Светлана медленно опустила книгу на колени, но головы не подняла. Её взгляд был устремлён куда-то в пространство, словно она обдумывала только что прочитанное, а не присутствие разъярённого мужа.

— А ты считаешь нормальным поведением для мужа, Кирилл, систематически перекладывать свои сыновьи обязанности на жену? — она наконец посмотрела на него, и её взгляд был холодным и изучающим. — Ты говоришь о матери, но почему-то забываешь, что она, в первую очередь, твоя.

У неё есть сын. Взрослый, дееспособный сын, у которого сегодня, между прочим, выходной. Так почему этот сын вместо того, чтобы поехать и помочь своей пожилой матери, пытается отправить вместо себя жену, а сам планирует провести день в праздности?

— Да потому что это всегда было нормально! — Кирилл почти выкрикнул, делая шаг в комнату. — Ты всегда помогала, и это никого не напрягало! Что изменилось-то? Тебе корона на голову упала, что ли? Или ты возомнила себя какой-то особенной?

— Изменилось то, Кирилл, что я устала, — спокойно ответила Светлана, и в этой усталости слышалась не физическая измотанность, а глубокое моральное истощение. — Я устала быть для тебя и твоей мамы удобной функцией, а не человеком. Я устала от того, что мои время, мои силы, мои желания никогда не принимаются в расчёт. Ты говоришь «всегда помогала».

А ты когда-нибудь задумывался, чего мне стоила эта «помощь»? Сколько раз мне приходилось отменять свои планы, жертвовать своим отдыхом, своим здоровьем, в конце концов, чтобы угодить тебе и Анне Львовне?

Он фыркнул, отмахнувшись от её слов, как от назойливой мухи.

— Ой, ну начались опять эти жертвы! Прямо мученица! Никто тебя не заставлял под дулом пистолета! Сама всегда соглашалась! Значит, всё устраивало!

— Соглашалась, потому что пыталась сохранить мир в семье, Кирилл, — она горько усмехнулась. — Потому что надеялась, что ты это оценишь, что увидишь, что я стараюсь. Но ты, похоже, воспринимал это исключительно как должное. Как будто я по умолчанию обязана обслуживать интересы всей твоей родни. А знаешь, что самое интересное?

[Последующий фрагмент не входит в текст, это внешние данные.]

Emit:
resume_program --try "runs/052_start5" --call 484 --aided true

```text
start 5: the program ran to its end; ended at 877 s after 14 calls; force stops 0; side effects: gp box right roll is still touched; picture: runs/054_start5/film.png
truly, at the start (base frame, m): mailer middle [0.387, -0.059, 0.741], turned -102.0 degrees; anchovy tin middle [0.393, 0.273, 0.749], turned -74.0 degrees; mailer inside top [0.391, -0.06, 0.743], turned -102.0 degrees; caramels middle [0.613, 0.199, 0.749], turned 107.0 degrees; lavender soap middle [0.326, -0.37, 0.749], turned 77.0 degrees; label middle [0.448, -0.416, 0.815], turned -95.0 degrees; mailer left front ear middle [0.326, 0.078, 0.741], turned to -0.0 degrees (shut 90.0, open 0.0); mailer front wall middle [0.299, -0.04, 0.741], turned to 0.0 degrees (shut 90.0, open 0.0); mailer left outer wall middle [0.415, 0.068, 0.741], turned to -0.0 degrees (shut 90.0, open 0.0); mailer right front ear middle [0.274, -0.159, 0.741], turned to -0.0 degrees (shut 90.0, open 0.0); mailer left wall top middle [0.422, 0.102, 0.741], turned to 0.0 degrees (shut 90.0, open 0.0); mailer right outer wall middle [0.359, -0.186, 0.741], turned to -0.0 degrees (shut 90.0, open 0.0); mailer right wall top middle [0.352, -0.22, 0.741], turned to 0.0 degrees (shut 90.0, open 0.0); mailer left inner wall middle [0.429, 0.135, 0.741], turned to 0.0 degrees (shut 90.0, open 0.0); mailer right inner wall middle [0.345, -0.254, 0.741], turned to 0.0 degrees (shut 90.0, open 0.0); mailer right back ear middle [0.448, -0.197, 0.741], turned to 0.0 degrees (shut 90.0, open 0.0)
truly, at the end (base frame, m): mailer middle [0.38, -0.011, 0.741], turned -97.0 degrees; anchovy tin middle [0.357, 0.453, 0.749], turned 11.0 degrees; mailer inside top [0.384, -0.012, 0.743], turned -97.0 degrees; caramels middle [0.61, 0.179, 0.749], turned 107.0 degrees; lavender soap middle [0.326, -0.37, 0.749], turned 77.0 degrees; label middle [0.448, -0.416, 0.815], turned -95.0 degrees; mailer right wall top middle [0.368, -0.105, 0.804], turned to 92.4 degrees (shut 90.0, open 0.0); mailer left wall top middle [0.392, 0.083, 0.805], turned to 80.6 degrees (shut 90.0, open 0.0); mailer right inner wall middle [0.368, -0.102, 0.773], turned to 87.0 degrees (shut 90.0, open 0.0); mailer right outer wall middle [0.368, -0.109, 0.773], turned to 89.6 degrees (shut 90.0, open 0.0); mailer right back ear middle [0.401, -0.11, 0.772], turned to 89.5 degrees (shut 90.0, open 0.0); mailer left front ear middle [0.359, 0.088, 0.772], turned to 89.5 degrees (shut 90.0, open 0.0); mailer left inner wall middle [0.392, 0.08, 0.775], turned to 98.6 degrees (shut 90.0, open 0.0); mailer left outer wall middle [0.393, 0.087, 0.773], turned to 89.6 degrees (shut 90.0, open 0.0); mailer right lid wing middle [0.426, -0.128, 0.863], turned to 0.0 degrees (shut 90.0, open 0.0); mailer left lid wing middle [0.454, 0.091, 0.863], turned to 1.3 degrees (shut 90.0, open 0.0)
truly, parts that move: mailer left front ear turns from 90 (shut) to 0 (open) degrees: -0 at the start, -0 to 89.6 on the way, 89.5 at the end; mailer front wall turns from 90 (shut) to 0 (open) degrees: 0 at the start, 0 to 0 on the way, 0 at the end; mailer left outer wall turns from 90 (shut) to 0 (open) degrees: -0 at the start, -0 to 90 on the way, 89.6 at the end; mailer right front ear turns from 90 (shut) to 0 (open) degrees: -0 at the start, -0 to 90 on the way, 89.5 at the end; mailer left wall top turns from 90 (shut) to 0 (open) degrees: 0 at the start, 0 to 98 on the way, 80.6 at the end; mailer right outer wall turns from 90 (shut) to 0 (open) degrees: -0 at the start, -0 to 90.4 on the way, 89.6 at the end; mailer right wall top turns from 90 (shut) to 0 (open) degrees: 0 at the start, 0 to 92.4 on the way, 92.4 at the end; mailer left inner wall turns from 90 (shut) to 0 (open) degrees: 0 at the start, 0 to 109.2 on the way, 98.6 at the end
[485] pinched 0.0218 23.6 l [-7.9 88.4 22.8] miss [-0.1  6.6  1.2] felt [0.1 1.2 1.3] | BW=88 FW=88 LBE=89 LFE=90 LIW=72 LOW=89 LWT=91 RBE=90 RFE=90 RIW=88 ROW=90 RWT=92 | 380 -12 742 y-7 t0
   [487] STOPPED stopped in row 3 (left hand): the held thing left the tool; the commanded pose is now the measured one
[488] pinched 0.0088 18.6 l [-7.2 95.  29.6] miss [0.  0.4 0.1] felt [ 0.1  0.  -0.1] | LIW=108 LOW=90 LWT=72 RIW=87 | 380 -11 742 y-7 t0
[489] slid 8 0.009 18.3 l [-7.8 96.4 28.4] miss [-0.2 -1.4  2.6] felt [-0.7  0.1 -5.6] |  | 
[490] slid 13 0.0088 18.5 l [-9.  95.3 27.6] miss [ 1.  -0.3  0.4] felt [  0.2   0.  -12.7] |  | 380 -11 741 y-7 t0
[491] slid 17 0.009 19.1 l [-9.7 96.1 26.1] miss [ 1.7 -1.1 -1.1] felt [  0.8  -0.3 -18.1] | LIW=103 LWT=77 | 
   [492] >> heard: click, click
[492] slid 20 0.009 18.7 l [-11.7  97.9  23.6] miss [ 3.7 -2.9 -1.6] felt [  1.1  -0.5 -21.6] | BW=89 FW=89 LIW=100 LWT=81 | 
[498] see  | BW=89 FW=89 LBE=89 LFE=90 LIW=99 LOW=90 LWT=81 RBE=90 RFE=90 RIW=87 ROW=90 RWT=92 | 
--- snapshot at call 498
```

Моя мама, например, ни разу не попросила тебя приехать и помыть ей окна или вскопать грядки на даче. Хотя она тоже женщина, и ей тоже бывает тяжело. Но она понимает, что у тебя есть я, а у меня есть ты, и мы – отдельная семья со своими заботами. А вот твоя мама, да и ты вместе с ней, почему-то считаете, что я – это какой-то универсальный ресурс, который можно использовать по любому поводу.

— Не смей сравнивать! — рявкнул Кирилл, его лицо исказилось от злости. — Моя мать… она не такая! Она всегда для нас старалась! И сейчас, когда ей нужна помощь, ты так себя ведёшь! Это просто эгоизм чистой воды! Ты думаешь только о себе!

— А кто подумает обо мне, Кирилл, если не я сама? — Светлана снова подняла на него глаза, и в них не было ни страха, ни вины. Только твёрдая уверенность. — Ты? Который даже не замечает, как я выгляжу после очередной «помощи» твоей маме?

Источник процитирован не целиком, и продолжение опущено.